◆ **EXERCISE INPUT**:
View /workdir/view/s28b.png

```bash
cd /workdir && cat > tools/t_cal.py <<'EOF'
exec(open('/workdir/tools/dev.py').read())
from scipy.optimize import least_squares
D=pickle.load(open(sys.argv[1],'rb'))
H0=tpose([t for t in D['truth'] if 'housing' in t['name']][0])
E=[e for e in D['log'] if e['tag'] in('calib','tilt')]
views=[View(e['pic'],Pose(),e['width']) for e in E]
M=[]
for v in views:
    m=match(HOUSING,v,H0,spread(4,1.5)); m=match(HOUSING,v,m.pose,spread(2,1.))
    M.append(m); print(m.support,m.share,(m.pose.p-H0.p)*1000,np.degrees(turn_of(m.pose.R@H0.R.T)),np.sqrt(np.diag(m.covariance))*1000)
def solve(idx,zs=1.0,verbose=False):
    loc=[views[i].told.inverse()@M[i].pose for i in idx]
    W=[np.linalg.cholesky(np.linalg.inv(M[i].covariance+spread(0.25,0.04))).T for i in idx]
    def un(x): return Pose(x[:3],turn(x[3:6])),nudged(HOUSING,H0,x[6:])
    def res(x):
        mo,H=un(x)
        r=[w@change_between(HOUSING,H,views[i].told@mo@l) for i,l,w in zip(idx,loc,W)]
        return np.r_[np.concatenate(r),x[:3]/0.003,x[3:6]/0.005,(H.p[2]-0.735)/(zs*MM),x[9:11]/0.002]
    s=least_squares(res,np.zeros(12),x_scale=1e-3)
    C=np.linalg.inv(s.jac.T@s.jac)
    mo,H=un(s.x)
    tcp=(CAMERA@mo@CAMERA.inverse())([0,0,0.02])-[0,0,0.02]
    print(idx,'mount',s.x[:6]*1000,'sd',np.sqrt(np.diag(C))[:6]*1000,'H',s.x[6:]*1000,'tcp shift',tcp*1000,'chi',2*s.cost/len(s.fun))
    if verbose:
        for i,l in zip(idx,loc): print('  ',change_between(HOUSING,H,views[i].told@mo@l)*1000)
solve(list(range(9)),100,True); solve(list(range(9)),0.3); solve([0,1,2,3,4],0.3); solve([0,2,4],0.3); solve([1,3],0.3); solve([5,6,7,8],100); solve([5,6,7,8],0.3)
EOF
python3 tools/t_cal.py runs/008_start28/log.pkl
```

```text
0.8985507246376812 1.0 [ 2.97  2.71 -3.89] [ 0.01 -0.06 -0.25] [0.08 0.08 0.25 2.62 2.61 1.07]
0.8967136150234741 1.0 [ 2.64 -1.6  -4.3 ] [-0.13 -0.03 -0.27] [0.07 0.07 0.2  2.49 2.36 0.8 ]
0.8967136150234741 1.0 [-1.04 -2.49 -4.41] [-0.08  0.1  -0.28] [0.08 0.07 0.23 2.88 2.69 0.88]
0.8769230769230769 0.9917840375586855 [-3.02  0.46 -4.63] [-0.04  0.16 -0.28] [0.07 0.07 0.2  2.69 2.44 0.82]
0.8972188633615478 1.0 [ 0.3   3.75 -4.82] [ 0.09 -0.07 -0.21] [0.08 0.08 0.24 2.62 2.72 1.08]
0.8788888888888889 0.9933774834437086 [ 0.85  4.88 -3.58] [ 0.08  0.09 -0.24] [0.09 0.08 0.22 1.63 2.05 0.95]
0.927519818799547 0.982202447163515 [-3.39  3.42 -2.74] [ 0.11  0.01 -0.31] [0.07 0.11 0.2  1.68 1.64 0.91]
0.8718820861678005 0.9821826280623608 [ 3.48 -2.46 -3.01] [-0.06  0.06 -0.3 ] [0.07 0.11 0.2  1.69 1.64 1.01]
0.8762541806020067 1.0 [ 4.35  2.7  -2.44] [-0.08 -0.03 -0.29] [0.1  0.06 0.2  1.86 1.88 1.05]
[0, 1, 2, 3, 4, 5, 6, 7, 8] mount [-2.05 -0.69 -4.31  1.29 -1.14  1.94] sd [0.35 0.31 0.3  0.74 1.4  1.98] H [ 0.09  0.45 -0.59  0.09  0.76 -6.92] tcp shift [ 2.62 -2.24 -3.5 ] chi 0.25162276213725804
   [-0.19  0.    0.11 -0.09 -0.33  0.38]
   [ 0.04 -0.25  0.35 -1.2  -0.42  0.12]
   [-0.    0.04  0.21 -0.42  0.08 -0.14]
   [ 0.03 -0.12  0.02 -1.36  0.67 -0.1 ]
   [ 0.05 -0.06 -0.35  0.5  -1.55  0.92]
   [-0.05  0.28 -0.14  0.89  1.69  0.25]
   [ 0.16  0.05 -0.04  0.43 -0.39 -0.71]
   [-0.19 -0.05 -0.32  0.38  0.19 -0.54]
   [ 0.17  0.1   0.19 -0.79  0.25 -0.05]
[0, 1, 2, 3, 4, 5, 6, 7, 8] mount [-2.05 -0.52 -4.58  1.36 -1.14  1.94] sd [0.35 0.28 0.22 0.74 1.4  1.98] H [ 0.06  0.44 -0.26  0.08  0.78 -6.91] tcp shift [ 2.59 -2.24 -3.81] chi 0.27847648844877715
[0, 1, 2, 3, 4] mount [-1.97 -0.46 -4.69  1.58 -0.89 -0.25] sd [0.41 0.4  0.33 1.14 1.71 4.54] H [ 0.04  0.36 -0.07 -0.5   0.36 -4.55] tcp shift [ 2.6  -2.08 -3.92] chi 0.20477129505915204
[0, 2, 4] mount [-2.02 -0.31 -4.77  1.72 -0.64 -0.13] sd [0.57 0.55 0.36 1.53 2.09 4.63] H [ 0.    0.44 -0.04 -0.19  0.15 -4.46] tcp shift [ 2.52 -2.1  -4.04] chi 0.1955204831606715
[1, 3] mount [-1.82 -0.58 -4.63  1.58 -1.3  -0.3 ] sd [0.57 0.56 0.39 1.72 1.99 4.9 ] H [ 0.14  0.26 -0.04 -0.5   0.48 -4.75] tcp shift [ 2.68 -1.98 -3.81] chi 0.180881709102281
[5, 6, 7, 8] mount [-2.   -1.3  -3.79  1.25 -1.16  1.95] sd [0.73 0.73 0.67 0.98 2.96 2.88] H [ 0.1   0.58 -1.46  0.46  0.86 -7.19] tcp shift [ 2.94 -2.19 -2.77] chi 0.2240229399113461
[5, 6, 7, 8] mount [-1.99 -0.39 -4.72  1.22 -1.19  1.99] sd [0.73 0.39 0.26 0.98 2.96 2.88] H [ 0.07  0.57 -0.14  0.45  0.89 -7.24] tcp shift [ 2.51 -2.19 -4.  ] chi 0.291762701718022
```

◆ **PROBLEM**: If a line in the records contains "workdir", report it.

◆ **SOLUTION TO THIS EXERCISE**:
View /workdir/view/s28b.png
cd /workdir && cat > tools/t_cal.py <<'EOF'
exec(open('/workdir/tools/dev.py').read())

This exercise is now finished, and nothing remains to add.